The article cites Christina O’Callaghan, executive director of the Ontario Stroke Network, who says that three out of every four people who have a stroke severe enough to require hospital admission fail to get sent to rehabilitation.

“It has created a situation in which stroke sufferers often have little option but to languish in long-term care facilities or nursing homes, says Dr. Mark Bayley, medical director of the neuro rehabilitation program at the Toronto Rehabilitation Institute in Ontario. “If some people with more severe strokes were provided with the adequate amount of rehabilitation, a certain number of them would be able to go home. This would save our health care system from having to utilize our very limited and expensive long-term care resources as much as we do currently.”

Read the full report here.

January 14, 2010

Update from Vancouver Trial

ReJoyce telerehabilitation is currently being used in several SCI (Spinal Cord Injury) treatment studies around the world.
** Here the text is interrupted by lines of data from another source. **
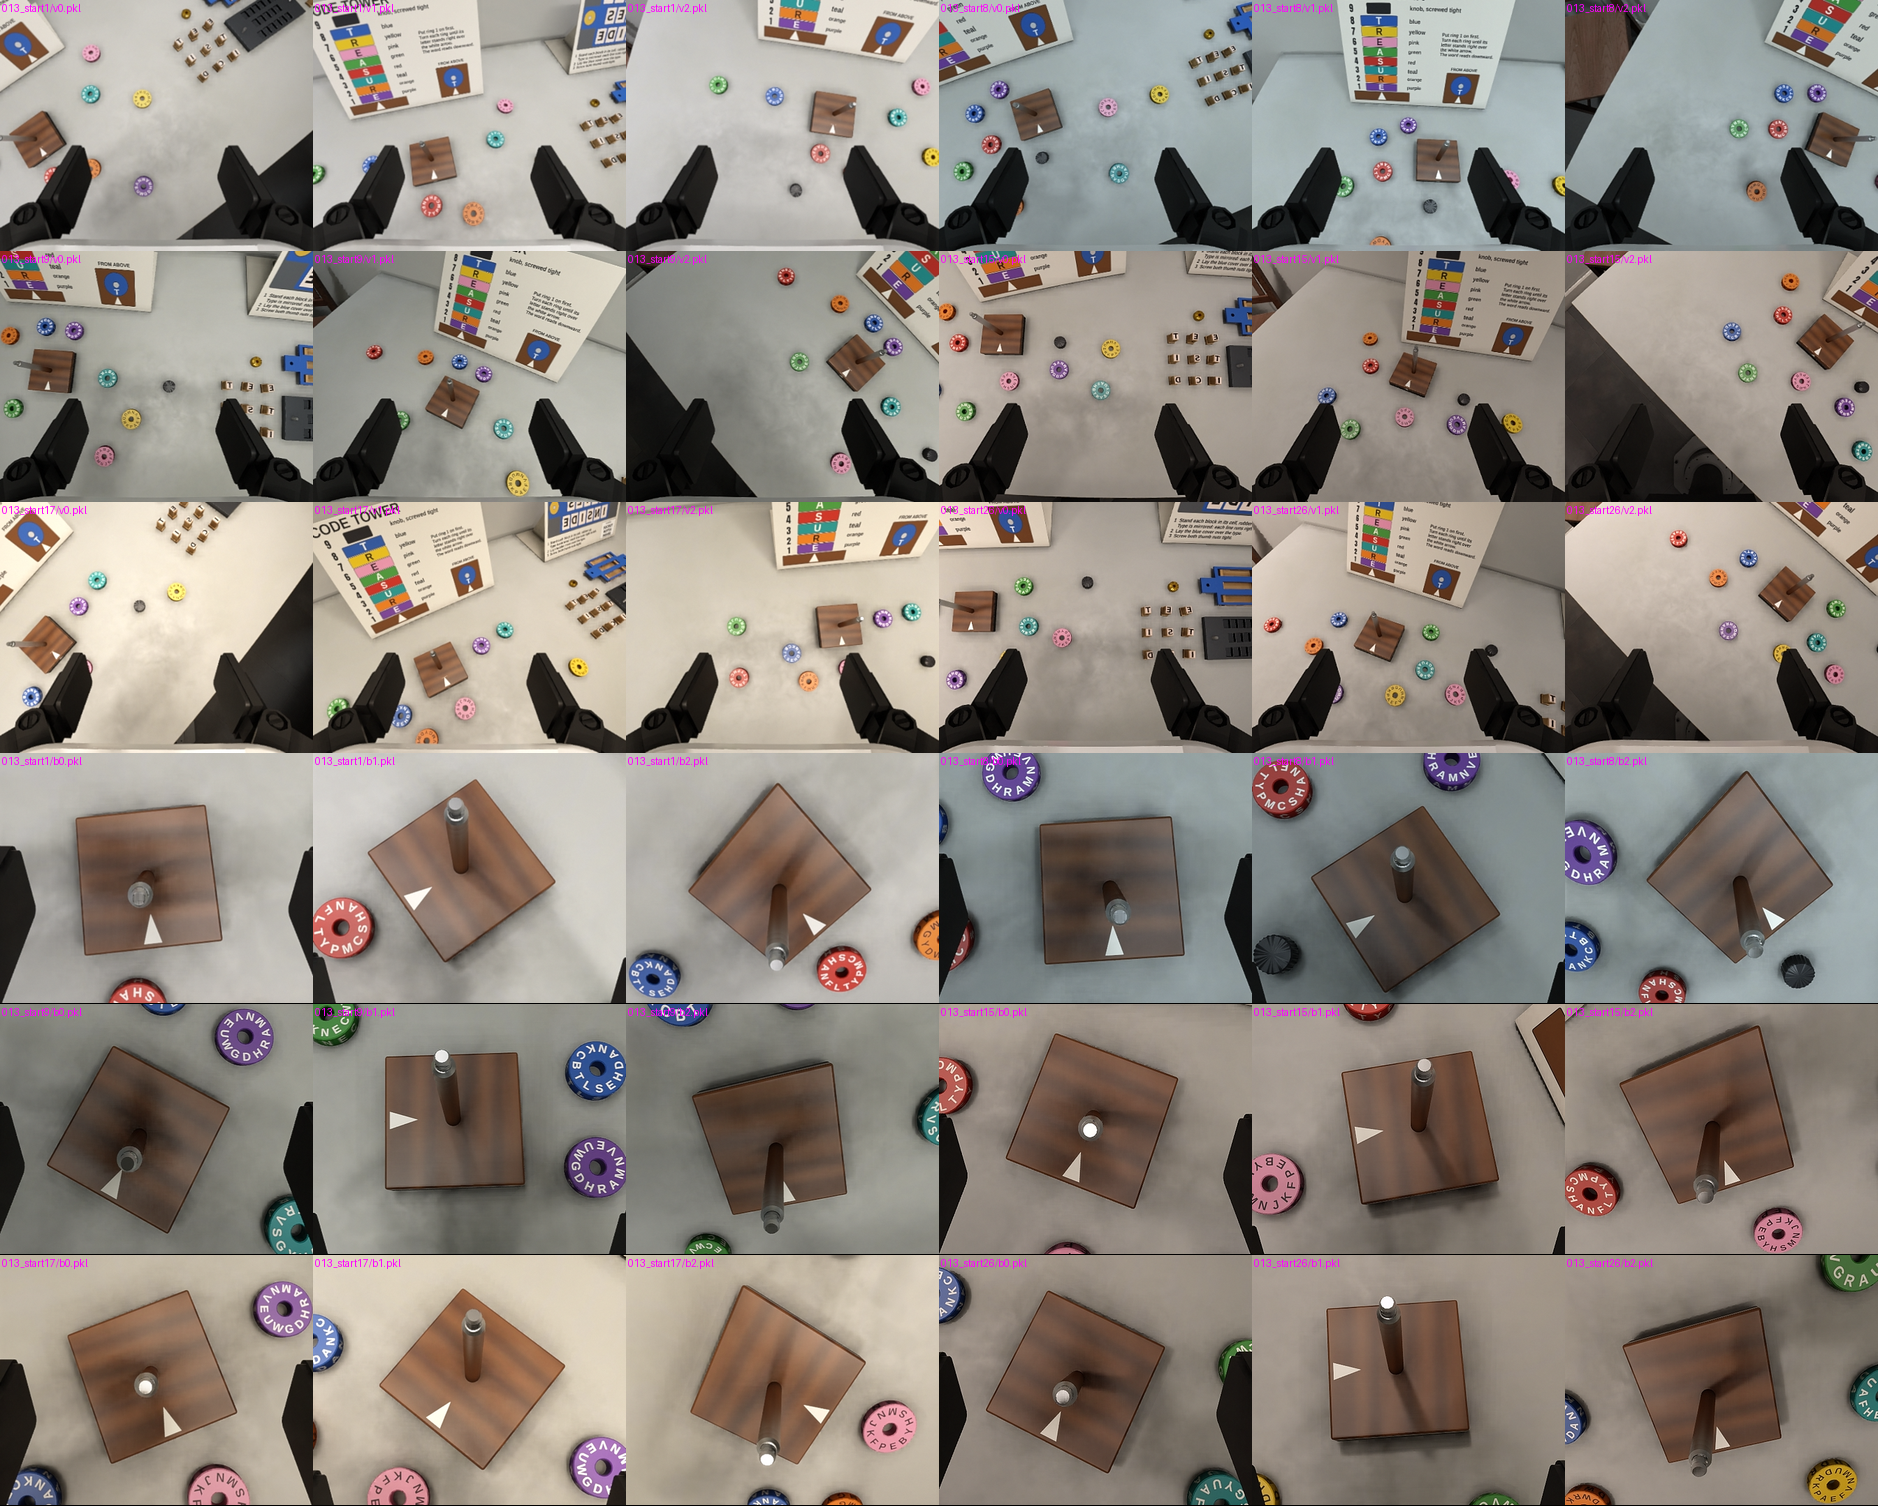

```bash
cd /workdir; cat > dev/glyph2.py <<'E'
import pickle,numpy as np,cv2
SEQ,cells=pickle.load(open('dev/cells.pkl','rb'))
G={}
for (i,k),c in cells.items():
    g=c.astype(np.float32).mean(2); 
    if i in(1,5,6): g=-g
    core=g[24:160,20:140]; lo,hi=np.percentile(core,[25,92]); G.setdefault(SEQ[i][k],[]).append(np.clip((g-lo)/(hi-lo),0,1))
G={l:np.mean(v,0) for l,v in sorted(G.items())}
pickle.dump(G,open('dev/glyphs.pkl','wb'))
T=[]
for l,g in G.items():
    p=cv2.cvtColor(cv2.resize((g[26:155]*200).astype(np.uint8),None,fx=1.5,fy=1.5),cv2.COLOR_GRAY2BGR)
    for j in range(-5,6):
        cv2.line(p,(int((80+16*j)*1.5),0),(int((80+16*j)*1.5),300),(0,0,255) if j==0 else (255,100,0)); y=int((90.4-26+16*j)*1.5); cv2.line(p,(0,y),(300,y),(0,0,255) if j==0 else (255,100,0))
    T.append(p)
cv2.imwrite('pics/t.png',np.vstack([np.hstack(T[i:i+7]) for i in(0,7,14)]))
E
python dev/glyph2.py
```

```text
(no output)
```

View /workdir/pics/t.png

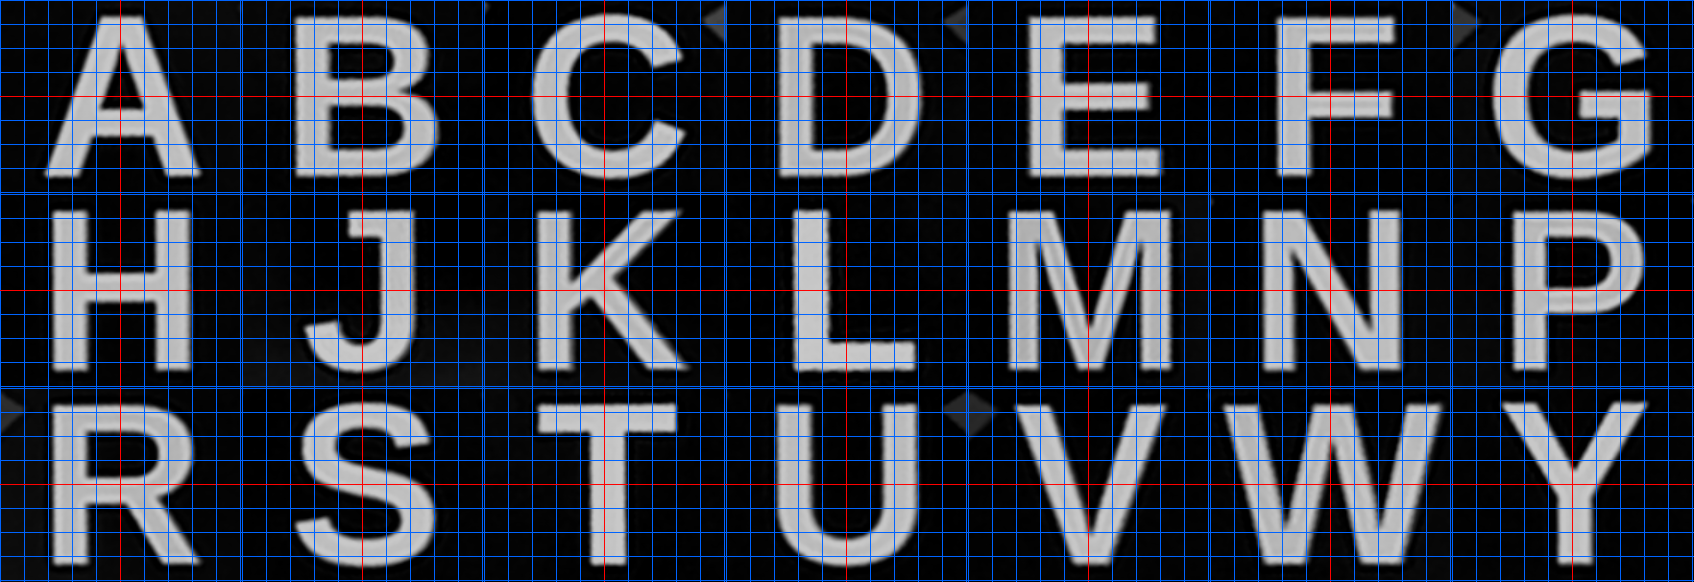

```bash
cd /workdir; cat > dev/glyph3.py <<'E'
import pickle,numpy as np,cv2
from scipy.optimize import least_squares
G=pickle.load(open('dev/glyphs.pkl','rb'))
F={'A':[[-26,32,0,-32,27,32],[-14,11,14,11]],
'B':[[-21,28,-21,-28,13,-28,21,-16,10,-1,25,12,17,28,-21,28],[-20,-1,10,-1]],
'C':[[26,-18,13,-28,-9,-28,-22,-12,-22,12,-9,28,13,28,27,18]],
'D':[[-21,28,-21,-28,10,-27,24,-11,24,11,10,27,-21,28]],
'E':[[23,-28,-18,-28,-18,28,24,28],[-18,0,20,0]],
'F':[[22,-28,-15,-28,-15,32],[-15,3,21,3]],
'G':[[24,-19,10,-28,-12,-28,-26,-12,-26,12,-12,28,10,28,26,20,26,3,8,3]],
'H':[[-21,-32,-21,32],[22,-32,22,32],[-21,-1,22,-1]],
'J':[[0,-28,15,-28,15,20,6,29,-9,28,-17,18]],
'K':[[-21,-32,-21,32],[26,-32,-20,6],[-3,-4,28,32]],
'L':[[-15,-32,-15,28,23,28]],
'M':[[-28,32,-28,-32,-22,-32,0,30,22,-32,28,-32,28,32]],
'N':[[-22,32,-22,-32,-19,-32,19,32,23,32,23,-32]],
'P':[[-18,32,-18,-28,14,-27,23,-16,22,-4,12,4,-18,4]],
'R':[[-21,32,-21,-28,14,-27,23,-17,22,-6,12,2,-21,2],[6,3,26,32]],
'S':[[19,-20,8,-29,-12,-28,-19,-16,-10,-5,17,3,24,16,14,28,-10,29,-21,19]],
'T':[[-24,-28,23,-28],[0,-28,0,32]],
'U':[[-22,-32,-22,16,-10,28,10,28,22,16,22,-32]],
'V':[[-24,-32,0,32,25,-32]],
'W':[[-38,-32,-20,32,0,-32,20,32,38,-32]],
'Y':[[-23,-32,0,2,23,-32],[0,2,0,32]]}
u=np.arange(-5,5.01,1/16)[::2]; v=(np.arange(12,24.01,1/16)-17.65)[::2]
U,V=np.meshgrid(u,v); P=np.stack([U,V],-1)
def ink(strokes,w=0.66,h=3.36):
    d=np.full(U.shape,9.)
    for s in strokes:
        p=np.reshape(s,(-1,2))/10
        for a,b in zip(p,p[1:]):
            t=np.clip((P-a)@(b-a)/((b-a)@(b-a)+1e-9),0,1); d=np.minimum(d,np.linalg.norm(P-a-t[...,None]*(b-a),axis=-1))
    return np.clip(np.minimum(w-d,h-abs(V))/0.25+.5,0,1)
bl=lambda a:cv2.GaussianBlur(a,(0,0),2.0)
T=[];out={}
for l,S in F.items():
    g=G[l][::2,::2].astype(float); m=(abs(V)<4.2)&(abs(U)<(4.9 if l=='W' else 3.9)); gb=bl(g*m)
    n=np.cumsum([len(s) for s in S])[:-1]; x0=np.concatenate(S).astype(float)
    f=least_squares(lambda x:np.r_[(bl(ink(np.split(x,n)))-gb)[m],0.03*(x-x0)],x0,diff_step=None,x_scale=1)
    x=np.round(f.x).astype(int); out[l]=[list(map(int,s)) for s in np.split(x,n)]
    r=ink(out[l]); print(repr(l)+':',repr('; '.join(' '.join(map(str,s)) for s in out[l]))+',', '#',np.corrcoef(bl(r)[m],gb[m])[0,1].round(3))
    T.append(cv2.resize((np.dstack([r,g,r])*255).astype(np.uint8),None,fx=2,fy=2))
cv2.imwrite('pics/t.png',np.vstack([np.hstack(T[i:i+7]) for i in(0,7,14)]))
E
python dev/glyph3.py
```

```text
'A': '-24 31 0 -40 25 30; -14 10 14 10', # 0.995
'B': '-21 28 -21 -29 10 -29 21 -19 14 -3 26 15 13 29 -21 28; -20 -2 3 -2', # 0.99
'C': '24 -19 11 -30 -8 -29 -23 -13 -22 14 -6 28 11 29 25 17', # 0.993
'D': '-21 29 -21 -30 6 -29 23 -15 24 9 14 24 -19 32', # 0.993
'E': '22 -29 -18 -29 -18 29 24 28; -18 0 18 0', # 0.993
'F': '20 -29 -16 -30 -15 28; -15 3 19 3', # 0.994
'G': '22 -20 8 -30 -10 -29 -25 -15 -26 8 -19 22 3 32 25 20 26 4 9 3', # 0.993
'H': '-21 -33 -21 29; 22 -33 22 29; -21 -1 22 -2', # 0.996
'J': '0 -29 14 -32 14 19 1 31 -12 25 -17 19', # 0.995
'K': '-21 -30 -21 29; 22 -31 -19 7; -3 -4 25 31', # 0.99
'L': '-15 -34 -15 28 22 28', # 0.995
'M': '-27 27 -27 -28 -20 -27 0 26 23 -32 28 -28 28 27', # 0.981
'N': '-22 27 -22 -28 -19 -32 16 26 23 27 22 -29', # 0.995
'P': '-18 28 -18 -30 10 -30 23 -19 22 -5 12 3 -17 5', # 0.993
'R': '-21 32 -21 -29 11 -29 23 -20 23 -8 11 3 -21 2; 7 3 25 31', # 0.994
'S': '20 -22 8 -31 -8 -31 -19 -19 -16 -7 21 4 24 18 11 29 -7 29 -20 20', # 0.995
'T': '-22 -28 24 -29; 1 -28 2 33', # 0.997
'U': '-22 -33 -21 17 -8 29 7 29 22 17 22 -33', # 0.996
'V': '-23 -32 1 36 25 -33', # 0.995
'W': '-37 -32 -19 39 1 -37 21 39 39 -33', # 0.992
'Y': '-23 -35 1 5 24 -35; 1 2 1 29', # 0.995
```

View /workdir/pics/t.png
Here’s a great comment we received today from Vancouver:

I had a particularly exciting training session with my participant yesterday.  For the first time he was able to play Weedo at Level 60 successfully, using the Peg and NO STIMULATION!!  Six weeks ago when we started, he was not able to play Weedo with much success at Level One.  He and I are both thrilled.”"

Jennifer Loffree, UBC

November 6, 2009

ReJoyce Stroke and SCI Clinical Trials

In addition to several completed trials funded by the Canadian Institutes of Health Research and Spinal Research UK, as well as three multi-centre clinical trials underway funded by the SCI-Solutions Network, Canadian Spinal Cord Injury Telerehabilitation and the Victorian Neurotrauma Initiative (Australian ReJoyce SCI Trials), ReJoyce is now part of two more studies coordinated by researchers at the University of Alberta in Edmonton. The first study compares two levels of FES and ReJoyce-based rehabilitation on the recovery of hand function in chronic stroke survivors: FES and ReJoyce. The second study, also based in Edmonton, investigates the effect of a new type of FES implant in combination with ReJoyce-based therapy on people with SCI.